Home Region Sport Schweiz/Ausland Rubriken Agenda
Schmerikon
21.06.2023
23.06.2023 18:47 Uhr

30 Tage Knast für Sonnenbrillenklau

Bild: Linth24
Ein abgewiesener Asylbewerber klaut in Schmerikon eine Sonnenbrille und erlebt die volle Härte des Schweizer Rechtsstaates.

Es geschah Ende Mai dieses Jahr in Schmerikon und im Zentrum steht ein 27-jähriger Marokkaner, den wir hier «Amir» nennen. Amir war bereits Mitte April der Staatsanwaltschaft Kreuzlingen aufgefallen, weil er sich unberechtigterweise in der Schweiz aufhielt und weil er etwas «Geringfügiges» gestohlen hatte – was dieses «etwas» ist, steht nicht in den vorliegenden Unterlagen.

Aus den Akten geht klar hervor, dass das Asylgesuch von Amir abgewiesen war. Trotzdem war er an jenem Maiabend in Schmerikon, obwohl er eigentlich im Bundesasylzentrum in Kreuzlingen wohnt.

Bekifft eine Sonnenbrille geklaut

So gegen 17 Uhr rauchte Amir etwas, was er nicht rauchen durfte: Marihuana mittels eines «Joints», wie die Staatsanwaltschat Uznach feststellte. Ein paar Stunden später, genauer gesagt um «ca. 4:15» – also tief in der Nacht – schlendert Amir durch Schmerikon. Dort entdeckt er einen schönen, unverschlossenen Audi S3 Quattro und darin eine Sonnenbrille im Wert von 150 Franken.

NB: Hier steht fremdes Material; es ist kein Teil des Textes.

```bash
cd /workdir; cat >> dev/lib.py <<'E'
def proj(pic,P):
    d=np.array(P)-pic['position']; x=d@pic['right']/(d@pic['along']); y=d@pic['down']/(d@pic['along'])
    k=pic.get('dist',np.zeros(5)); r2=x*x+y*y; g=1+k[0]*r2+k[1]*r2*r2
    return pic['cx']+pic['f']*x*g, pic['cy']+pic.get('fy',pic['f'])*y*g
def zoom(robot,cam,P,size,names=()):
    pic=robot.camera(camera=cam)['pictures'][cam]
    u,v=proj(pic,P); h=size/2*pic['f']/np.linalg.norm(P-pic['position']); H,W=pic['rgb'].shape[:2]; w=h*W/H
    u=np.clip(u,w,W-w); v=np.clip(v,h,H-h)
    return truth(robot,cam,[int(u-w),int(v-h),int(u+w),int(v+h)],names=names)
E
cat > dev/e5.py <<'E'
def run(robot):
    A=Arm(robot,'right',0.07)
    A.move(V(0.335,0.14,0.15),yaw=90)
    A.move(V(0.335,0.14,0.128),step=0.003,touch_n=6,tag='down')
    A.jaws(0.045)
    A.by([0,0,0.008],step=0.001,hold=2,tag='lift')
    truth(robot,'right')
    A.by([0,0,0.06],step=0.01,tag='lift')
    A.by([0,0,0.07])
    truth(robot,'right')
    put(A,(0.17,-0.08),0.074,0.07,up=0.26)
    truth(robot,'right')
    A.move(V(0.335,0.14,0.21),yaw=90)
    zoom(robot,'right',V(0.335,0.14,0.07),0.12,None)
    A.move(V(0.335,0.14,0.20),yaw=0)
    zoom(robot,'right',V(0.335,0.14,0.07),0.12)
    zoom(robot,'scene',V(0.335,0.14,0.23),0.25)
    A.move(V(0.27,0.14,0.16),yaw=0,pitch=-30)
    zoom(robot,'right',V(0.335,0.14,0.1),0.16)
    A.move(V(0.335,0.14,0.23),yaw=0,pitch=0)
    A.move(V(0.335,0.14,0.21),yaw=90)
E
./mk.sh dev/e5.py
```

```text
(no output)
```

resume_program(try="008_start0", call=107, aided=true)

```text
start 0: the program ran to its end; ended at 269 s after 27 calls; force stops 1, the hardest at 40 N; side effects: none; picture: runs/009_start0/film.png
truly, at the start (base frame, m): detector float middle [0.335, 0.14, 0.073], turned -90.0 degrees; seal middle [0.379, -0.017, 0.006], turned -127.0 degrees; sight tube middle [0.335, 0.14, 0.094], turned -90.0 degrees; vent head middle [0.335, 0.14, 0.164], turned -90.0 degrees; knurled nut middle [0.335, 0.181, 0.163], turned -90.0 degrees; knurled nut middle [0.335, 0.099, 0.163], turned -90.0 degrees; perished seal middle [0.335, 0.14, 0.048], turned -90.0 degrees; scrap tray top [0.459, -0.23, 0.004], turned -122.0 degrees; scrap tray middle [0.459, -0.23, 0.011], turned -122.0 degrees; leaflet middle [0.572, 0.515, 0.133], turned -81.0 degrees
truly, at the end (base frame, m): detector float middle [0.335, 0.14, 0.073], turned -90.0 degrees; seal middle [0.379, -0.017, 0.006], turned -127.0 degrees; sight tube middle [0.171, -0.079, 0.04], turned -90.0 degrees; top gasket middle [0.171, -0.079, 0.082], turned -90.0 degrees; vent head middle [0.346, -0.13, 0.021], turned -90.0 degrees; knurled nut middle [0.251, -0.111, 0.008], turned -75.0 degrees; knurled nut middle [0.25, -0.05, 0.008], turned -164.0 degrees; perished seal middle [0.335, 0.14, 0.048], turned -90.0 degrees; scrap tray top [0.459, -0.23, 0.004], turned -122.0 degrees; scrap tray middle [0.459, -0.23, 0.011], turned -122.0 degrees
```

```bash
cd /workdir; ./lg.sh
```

Der Mann klaute die Brille, so würde man es umgangssprachlich sagen. Der Staatsanwalt beschreibt es im Strafbefehl viel eleganter und schon fast poetisch: «Anschliessend entfernte er sich unter Mitnahme des Deliktgutes, in der Absicht, de Sonnenbrille dem Geschädigten dauernd zu enteignen und nicht mehr zurückzugeben, um sich die Sonnenbrille zumindest vorübergehend zuzueignen.»

Der Staatsanwalt schliesst messerscharf: «Der Beschuldigte handelte mit dem Ziel, sich wirtschaftlich besser zu stellen, worauf er kein Anrecht hatte.»

«Stopp Polizei» ignoriert

Nun, machen wir umgangssprachlich weiter. Amir und seine Sonnenbrille fielen zwei Polizisten auf. Wir nennen sie hier «Wäckerli» und «Schuppli». Dem Gefreiten und dem Wachtmeister, die in ihrem Dienstwagen unterwegs waren, kam der Amir verdächtig vor. Sie wollten ihn anhalten, doch Amir gab Fersengeld und rannte über die Geleise in Richtung Uznach und Schrebergärten. Auch ein mehrfach gerufenes «Stopp Polizei» konnten den – hier im doppelten Sinn genannten – Flüchtling nicht aufhalten.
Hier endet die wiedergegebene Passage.